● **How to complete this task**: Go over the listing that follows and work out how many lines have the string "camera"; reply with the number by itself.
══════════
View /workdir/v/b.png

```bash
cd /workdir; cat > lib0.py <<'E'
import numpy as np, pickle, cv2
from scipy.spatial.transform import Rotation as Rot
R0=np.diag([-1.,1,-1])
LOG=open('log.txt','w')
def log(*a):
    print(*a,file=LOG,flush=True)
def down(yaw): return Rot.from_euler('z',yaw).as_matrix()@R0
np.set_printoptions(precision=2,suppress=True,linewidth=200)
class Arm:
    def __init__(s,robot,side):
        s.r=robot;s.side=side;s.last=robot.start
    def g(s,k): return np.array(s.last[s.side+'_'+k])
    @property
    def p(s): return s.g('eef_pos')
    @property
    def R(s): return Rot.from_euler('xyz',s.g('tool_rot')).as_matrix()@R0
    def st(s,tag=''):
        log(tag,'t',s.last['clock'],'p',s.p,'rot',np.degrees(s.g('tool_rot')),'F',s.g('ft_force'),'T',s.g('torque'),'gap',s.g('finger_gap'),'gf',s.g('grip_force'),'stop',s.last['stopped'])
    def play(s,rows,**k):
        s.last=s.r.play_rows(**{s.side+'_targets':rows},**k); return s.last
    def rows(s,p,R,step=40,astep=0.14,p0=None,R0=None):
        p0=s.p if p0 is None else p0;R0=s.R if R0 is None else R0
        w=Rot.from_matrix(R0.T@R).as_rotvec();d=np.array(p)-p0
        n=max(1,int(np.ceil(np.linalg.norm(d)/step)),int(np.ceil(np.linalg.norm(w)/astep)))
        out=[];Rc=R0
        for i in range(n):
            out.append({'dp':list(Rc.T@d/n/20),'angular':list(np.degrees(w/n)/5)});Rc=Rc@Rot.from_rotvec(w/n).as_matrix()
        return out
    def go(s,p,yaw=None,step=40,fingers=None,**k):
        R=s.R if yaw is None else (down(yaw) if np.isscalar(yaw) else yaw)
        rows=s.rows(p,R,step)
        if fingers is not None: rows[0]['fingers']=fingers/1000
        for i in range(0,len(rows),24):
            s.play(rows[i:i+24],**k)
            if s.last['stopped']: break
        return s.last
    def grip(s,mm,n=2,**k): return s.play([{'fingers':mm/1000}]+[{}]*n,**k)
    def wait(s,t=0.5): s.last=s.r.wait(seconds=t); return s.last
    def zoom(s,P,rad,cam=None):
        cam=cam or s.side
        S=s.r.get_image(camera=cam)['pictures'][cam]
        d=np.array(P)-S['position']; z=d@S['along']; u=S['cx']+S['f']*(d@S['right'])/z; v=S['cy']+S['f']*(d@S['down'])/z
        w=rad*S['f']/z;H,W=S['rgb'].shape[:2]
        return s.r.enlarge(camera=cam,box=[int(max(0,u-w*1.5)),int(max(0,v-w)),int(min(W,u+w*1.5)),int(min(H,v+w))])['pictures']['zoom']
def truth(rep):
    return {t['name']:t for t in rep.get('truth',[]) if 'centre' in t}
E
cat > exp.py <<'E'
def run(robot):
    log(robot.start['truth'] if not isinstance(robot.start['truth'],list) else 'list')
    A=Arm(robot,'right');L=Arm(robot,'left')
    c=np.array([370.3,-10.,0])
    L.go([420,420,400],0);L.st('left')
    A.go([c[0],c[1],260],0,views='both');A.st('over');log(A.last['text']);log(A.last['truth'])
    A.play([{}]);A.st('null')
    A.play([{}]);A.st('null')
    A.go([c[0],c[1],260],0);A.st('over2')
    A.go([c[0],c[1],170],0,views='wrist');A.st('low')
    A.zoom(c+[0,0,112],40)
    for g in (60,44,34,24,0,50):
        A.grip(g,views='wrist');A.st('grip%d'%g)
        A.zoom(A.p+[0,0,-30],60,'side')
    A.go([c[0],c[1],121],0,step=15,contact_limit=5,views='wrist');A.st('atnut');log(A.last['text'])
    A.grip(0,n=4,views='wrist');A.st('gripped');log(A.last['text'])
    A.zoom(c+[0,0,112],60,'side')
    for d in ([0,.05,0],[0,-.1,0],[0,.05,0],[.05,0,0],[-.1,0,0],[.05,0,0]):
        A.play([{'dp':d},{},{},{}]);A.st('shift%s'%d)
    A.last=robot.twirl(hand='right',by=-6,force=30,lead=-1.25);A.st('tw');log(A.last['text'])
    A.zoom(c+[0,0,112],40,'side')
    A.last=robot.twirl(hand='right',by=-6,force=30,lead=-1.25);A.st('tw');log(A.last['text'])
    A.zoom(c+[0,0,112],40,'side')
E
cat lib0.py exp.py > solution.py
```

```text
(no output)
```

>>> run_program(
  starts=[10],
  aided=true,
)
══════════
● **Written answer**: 2